The dead man had been wearing a hoodie, but the hood had fallen away as he fell, and Craig gasped.
He knew that face.
No time to worry about that now. He hunkered down to feel for a pulse, while Mike called in the shooting.
No pulse. The man was dead. He’d bled out from the hole in his heart.
It occurred to Craig suddenly that it had all gone down by the book. He regretted the fact that he’d had to kill the man.
Because he knew him. He’d seen him before. Several times. At Finnegan’s. With Jimmy.
It seemed obvious. He’d been at the pharmacy to kill Bailey Headley before she could give anyone a description of the woman who had purchased the phone.
The sound of sirens filled the air.
He hung his head. It would be hours now before he could leave. Hours before he could get to Finnegan’s.

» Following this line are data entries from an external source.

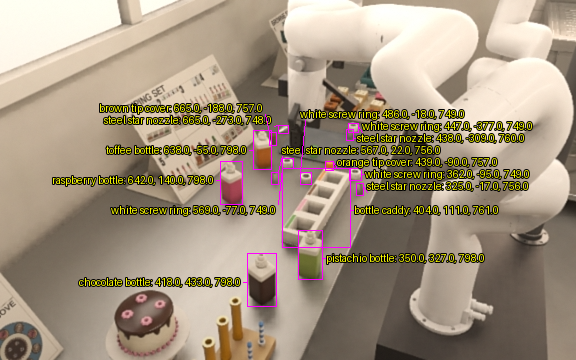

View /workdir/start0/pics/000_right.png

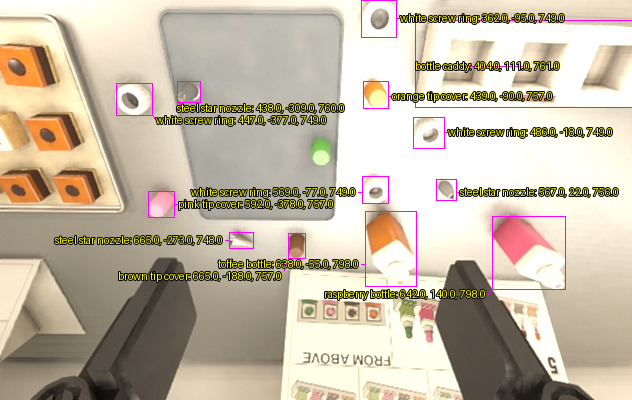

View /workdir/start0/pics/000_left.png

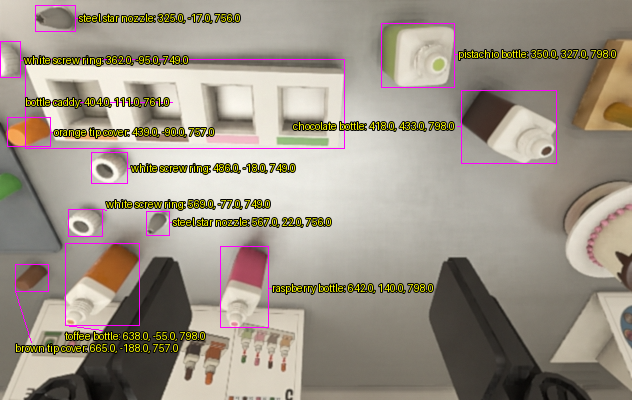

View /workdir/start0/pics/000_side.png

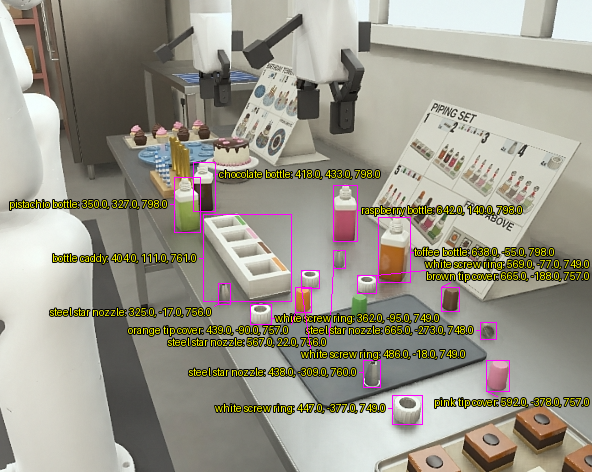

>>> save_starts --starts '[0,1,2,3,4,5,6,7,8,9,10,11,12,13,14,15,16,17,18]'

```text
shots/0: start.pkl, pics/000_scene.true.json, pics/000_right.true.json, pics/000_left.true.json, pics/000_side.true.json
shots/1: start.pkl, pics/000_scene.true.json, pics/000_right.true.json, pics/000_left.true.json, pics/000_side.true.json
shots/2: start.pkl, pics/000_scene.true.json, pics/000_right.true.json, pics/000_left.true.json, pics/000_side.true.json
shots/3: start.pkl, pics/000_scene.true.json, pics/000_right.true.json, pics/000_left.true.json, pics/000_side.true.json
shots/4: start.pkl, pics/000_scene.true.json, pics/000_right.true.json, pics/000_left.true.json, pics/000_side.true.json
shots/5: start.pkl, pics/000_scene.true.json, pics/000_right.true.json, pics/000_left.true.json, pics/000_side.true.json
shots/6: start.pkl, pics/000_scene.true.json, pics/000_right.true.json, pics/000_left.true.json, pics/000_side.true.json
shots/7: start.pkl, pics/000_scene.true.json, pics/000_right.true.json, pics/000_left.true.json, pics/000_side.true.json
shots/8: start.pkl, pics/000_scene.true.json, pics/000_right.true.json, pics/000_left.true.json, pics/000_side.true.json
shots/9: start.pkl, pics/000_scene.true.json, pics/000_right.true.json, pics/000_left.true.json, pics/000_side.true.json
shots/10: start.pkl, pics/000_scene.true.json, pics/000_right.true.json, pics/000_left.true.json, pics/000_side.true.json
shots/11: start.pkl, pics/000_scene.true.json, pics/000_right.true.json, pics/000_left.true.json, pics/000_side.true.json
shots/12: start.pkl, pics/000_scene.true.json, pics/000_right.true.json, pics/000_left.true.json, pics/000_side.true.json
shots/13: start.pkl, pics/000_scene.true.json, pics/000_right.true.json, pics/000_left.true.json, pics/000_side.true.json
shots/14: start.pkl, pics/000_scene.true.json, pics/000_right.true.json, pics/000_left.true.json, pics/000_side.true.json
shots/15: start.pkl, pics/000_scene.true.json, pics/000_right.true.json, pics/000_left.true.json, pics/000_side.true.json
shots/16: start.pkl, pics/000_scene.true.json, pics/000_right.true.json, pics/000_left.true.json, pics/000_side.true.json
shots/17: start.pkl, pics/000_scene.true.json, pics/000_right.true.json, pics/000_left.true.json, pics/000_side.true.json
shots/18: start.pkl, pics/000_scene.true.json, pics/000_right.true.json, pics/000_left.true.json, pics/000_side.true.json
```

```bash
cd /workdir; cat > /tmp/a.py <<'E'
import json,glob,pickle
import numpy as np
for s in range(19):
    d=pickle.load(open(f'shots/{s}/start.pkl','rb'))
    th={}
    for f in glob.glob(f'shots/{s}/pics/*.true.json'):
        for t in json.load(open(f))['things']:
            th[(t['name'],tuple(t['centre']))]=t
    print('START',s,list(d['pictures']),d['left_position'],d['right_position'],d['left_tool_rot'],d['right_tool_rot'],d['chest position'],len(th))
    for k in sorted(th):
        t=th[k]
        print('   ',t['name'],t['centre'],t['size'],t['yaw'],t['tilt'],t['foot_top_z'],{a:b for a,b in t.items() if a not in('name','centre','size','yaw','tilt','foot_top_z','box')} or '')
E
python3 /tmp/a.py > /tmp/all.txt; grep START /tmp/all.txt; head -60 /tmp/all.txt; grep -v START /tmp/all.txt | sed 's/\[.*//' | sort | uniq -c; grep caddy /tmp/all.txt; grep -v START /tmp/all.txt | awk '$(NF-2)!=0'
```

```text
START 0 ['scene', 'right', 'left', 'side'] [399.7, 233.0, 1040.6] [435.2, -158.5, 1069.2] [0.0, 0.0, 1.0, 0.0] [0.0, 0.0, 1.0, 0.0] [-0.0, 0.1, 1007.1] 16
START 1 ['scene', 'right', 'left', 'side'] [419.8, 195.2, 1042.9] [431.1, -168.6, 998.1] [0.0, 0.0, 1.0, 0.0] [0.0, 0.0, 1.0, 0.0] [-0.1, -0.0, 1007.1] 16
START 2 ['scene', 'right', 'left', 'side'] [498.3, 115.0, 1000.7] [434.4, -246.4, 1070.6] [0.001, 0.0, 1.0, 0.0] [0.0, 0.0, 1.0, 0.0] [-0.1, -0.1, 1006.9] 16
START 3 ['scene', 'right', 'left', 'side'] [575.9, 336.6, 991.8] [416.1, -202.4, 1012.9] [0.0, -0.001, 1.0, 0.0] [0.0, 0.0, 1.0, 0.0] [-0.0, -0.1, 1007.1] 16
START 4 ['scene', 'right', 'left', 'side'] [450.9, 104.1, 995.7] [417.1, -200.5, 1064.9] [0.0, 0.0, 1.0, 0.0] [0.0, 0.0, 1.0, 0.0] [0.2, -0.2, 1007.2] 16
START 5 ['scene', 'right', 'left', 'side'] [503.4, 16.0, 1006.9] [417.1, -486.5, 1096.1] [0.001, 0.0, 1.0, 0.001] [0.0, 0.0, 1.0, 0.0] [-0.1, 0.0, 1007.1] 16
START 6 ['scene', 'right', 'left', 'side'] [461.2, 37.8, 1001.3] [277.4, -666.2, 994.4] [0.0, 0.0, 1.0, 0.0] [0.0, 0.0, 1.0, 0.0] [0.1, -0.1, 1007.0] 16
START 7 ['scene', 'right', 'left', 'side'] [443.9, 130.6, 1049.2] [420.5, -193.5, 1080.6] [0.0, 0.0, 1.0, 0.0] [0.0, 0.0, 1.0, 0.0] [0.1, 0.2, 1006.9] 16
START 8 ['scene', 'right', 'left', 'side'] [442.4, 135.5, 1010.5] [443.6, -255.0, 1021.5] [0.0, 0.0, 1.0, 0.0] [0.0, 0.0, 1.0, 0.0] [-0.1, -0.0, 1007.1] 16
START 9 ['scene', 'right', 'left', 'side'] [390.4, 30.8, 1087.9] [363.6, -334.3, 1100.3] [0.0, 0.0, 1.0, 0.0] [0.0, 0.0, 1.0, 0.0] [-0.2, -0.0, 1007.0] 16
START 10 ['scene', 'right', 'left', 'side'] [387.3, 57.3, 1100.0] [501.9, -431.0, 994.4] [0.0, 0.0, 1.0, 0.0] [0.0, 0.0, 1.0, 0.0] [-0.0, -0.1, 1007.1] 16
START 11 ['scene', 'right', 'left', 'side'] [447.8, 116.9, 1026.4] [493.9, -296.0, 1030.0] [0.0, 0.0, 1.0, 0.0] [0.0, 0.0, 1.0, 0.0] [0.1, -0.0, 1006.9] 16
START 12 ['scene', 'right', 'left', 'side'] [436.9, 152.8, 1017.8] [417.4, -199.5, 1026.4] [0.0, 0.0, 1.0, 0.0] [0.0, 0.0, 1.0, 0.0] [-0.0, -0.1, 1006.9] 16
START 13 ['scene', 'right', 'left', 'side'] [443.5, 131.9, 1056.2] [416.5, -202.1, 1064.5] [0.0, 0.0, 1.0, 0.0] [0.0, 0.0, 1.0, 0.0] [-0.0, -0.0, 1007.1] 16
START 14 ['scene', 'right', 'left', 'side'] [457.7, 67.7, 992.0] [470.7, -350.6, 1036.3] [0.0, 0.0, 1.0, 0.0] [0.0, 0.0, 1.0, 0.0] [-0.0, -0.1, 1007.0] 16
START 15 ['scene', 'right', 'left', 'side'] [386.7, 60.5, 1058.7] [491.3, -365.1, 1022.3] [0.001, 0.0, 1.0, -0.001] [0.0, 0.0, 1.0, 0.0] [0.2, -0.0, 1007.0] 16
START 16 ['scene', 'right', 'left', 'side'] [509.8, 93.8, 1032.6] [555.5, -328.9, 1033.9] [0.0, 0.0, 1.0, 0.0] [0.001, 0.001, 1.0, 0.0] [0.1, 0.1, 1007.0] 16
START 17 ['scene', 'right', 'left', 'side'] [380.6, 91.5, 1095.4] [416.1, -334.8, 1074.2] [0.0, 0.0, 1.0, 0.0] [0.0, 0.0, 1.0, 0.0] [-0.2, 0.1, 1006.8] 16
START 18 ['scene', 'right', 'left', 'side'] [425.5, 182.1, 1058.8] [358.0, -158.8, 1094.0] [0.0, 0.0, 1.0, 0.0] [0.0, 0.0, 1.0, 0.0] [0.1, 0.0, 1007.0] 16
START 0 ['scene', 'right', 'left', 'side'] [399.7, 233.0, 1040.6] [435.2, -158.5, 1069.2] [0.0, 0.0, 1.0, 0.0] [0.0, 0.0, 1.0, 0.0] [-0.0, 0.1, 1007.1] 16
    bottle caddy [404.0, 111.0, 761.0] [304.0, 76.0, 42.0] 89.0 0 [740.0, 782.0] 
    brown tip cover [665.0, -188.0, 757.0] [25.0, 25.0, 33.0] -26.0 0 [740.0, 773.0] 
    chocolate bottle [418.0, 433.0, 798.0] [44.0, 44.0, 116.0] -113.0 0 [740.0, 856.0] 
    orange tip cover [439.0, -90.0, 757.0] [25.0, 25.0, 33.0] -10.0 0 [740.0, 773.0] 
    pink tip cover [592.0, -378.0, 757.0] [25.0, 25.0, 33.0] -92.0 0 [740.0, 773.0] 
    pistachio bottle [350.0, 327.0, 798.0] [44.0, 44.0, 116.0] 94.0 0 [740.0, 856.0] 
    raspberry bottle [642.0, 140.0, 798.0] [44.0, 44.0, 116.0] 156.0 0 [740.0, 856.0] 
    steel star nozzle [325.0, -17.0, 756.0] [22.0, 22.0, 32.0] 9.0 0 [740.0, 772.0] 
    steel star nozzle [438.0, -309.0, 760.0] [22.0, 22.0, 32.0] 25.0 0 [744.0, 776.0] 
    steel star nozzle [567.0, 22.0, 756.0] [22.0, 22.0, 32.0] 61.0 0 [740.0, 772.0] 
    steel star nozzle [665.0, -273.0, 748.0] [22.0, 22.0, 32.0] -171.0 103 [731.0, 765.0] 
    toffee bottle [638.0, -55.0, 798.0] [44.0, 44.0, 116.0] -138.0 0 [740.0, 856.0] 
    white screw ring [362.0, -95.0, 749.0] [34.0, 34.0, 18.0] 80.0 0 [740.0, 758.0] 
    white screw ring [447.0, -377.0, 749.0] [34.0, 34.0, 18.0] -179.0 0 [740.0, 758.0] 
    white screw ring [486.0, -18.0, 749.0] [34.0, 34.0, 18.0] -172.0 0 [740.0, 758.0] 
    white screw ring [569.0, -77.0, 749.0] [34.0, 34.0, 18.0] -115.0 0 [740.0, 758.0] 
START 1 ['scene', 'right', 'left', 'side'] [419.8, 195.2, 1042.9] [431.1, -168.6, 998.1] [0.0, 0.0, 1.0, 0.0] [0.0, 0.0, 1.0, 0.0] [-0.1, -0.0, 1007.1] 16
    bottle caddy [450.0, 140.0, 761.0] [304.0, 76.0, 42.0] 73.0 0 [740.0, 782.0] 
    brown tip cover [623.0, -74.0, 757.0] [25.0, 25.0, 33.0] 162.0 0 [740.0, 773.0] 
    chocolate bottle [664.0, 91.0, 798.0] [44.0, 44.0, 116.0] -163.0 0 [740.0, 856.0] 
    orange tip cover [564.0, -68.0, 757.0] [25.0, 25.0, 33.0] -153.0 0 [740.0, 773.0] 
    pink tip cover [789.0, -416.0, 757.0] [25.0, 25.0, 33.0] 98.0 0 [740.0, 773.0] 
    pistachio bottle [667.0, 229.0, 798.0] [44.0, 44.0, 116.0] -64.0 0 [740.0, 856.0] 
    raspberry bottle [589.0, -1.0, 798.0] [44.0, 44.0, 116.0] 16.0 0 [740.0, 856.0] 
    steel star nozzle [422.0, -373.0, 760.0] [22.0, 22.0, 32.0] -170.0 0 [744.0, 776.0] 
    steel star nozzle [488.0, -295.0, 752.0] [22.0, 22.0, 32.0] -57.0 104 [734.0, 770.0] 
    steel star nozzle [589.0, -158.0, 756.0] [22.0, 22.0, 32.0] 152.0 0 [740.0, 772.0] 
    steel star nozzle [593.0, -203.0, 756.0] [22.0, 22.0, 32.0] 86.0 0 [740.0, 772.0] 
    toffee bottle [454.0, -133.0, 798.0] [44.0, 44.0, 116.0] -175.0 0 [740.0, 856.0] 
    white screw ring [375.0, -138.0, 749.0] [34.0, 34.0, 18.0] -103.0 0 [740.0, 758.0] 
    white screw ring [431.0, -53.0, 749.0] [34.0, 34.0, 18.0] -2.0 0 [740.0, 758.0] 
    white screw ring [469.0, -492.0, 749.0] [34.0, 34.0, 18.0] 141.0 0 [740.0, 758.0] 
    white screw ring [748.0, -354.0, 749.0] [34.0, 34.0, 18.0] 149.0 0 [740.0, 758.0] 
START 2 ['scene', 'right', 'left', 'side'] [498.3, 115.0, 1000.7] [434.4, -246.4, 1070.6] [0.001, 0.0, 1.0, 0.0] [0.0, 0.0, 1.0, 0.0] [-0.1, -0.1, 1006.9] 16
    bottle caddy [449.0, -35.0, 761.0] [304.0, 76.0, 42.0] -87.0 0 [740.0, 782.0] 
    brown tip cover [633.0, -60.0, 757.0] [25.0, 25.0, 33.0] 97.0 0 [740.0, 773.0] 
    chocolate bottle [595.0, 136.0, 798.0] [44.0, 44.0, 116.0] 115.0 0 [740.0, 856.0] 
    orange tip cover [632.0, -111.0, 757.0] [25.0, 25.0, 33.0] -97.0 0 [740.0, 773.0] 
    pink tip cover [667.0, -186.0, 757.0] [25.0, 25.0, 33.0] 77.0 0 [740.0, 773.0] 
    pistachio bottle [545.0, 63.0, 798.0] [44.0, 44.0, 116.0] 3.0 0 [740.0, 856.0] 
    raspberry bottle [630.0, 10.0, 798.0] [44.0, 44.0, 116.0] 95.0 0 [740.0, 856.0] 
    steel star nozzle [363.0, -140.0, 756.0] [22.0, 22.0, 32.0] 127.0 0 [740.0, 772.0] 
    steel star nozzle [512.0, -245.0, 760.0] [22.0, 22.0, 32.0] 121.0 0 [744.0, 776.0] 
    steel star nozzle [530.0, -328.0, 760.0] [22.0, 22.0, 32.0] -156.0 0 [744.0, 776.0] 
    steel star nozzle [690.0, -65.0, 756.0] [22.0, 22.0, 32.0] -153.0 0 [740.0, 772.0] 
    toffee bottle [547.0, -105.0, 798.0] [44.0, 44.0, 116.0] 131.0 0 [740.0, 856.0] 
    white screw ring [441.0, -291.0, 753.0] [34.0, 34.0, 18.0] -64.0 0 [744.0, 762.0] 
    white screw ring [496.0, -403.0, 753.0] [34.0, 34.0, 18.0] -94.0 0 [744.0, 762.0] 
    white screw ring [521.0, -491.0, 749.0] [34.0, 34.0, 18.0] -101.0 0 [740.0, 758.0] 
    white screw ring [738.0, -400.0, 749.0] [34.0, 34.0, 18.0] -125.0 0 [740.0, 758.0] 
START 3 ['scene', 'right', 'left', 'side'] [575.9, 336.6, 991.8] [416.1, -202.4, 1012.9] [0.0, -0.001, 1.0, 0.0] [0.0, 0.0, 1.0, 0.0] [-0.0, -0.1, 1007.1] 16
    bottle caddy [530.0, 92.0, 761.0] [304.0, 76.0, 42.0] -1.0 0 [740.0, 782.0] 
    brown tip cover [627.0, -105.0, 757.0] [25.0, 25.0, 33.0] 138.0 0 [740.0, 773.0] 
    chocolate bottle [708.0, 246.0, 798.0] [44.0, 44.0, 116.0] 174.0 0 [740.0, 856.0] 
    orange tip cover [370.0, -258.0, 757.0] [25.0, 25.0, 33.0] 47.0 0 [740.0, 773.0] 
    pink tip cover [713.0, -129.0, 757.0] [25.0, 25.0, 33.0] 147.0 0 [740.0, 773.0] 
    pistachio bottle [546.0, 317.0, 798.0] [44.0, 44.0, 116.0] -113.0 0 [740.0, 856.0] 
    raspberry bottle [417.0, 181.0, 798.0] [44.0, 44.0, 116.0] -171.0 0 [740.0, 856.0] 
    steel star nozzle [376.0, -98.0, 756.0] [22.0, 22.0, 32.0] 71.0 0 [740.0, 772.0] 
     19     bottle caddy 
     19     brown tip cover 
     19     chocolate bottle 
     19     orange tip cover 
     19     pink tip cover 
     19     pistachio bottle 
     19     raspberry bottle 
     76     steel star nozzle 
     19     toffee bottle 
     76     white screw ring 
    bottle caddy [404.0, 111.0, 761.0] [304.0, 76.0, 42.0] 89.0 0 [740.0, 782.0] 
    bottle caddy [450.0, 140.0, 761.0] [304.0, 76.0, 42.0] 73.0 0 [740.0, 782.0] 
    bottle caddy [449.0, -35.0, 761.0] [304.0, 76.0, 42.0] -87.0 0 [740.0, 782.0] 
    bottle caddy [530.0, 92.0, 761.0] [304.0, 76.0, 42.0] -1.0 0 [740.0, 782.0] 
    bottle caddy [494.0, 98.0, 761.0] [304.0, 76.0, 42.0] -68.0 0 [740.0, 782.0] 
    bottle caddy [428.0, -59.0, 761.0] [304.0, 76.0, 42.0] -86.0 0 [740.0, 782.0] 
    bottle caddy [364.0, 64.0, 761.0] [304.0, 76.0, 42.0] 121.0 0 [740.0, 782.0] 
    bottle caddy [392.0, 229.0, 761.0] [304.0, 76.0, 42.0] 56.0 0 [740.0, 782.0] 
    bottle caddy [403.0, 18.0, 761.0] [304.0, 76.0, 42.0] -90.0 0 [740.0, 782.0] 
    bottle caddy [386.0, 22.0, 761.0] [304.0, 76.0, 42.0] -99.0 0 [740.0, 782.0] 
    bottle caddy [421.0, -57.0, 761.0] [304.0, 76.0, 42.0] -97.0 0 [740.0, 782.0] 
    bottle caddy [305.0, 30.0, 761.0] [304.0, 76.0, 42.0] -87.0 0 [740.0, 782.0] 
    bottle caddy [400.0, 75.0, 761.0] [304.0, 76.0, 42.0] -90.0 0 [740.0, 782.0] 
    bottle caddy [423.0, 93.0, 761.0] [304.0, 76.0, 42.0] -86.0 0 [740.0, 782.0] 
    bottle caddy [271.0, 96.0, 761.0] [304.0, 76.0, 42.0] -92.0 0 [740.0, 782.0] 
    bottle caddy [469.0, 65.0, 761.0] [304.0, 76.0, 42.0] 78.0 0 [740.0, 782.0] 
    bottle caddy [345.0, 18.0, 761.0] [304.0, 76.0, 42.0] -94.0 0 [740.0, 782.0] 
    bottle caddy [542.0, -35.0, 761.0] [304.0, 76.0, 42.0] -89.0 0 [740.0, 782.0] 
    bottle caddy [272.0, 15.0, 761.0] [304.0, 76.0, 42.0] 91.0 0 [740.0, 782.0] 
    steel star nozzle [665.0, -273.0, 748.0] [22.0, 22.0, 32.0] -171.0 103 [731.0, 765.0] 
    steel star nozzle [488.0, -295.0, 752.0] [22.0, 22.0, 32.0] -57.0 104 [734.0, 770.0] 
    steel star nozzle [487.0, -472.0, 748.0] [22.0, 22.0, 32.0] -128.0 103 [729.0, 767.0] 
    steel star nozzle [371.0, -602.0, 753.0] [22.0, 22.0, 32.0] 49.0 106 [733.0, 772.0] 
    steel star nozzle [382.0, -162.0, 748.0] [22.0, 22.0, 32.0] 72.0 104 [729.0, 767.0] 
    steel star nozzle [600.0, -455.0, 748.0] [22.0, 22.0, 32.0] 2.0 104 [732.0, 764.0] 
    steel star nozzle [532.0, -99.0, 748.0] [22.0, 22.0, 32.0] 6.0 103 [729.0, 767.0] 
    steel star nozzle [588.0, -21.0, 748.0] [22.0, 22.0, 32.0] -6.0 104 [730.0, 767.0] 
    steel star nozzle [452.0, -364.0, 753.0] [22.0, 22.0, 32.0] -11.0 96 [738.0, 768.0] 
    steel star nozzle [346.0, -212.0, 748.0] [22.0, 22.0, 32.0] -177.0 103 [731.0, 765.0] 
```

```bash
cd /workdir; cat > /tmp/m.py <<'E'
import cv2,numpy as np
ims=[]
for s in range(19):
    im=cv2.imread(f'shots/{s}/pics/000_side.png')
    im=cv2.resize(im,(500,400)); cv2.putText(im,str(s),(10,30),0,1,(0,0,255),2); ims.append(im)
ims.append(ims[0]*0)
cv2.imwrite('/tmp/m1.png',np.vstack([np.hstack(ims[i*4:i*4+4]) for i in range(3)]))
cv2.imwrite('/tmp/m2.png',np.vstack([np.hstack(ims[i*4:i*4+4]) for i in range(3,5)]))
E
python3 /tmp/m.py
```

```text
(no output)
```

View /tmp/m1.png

And he had never before felt such an urgency to be there.
* * *
Kieran didn’t have to wait for the news to hear about the shooting.
Marty filled her in.
He was proud to be on duty all night, watching over her and the pub. Although, as he was quick to assure her, he wasn’t alone.
Detective Mayo had sent in several officers, two in uniform and two in plain clothes. The two in uniform were there to be imposing. The two in plain clothes were there for backup.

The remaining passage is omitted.